Insider

Senate committee clears vaccination bill amid right-wing friction

vaccination school
Brazilian children lining up for Covid vaccination in a school in 2021. Photo: ImagensstockBR/Shutterstock

The Senate’s Education Committee on Tuesday approved by a 12-5 vote a watered-down bill mandating a vaccination program in public schools, after lawmakers allied with the Luiz Inácio Lula da Silva administration caved to the moral panic of the anti-vax far-right close to former President Jair Bolsonaro.

The bill will proceed to a floor vote.

The House’s main committee approved the bill in August, sending it directly to the Senate without a floor vote. The bill was written in early 2019, before the Covid pandemic, by Congressman Domingos Sávio, a staunch Bolsonaro ally. Under his proposal, public schools will be required to host health workers to vaccinate students. Normally, parents take their children to health centers to get them vaccinated.

Mr. Sávio wrote at the time that he was concerned about declining vaccination coverage. For example, government data shows that 2015 was the last year that Brazil met its goal of 95 percent polio vaccination coverage. Coverage for most childhood vaccines increased in 2023, the first year of the current Lula administration, but still fell short of targets.

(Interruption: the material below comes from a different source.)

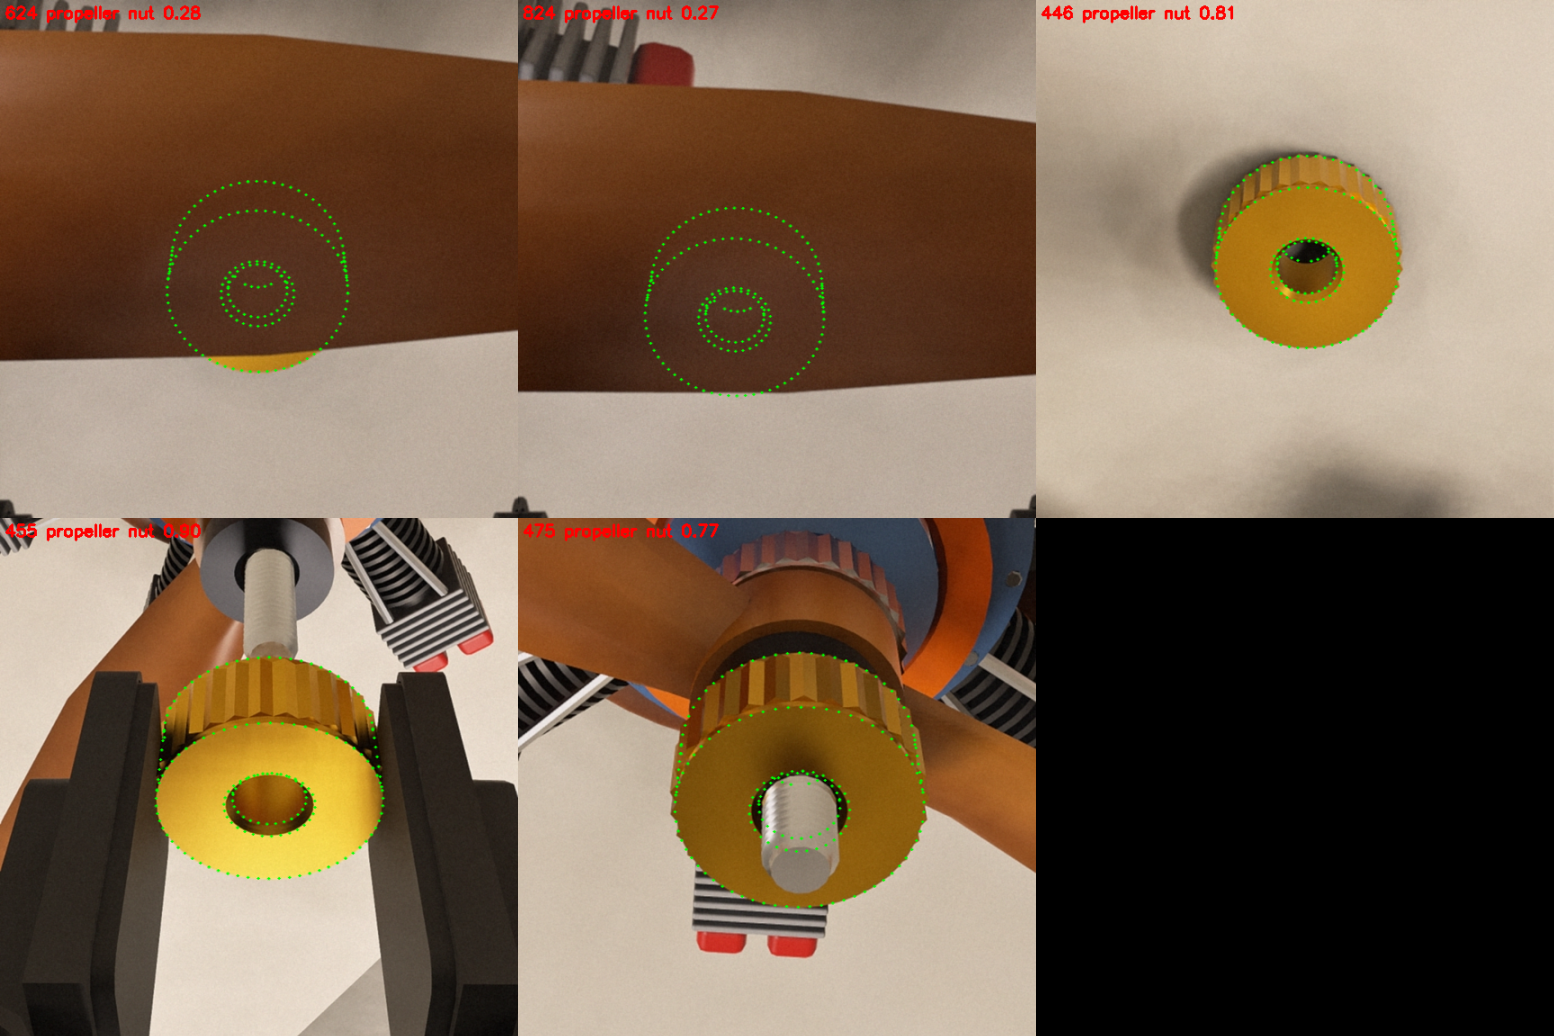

The right-wing radically shifted its discourse after Jair Bolsonaro adopted an anti-vax stance, using his presidency to spread lies and conspiracy theories about Covid vaccines in particular. For example, Mr. Bolsonaro falsely claimed — on several occasions — that the Covid vaccines were “experimental,” even after they had been approved by health authorities such as Anvisa, Brazil’s federal health regulator. He also falsely claimed that the vaccines were linked to the development of Aids.

Mr. Bolsonaro also used his power in government to delay and obstruct Covid vaccinations. He suspended a purchase of Sinovac’s CoronaVac in October 2020, and the government did not sign a contract until three months later. 

In September 2021, the Health Ministry recommended suspending the vaccination of teenagers without pre-existing conditions, with no scientific evidence to support the decision. Months later, the ministry organized an unprecedented public consultation to solicit opinions on vaccinating children, which is required by law in Brazil. A public hearing was also held, providing a platform for anti-vaccine advocates.

Senator Marcelo Castro, a Lula ally and the bill’s latest rapporteur in the Senate, told far-right Senator Marcos Rogério at a public hearing on Tuesday that the bill “makes it clear” that it does not mandate vaccination for children. He removed a provision that would require public schools to inform parents and health authorities about children who have not been vaccinated. 

The bill does not require children to be vaccinated in order to enroll in school, although such a measure would be possible under a 1990 law that defines childhood vaccination as mandatory.

In September, São Paulo Governor Tarcísio de Freitas vetoed a bill to create a similar HPV vaccination program in schools for children and adolescents aged 9 to 14.

Other right-wing governors, such as Romeu Zema in Minas Gerais and Jorginho Mello in Santa Catarina, have also taken stronger anti-vax stances this year.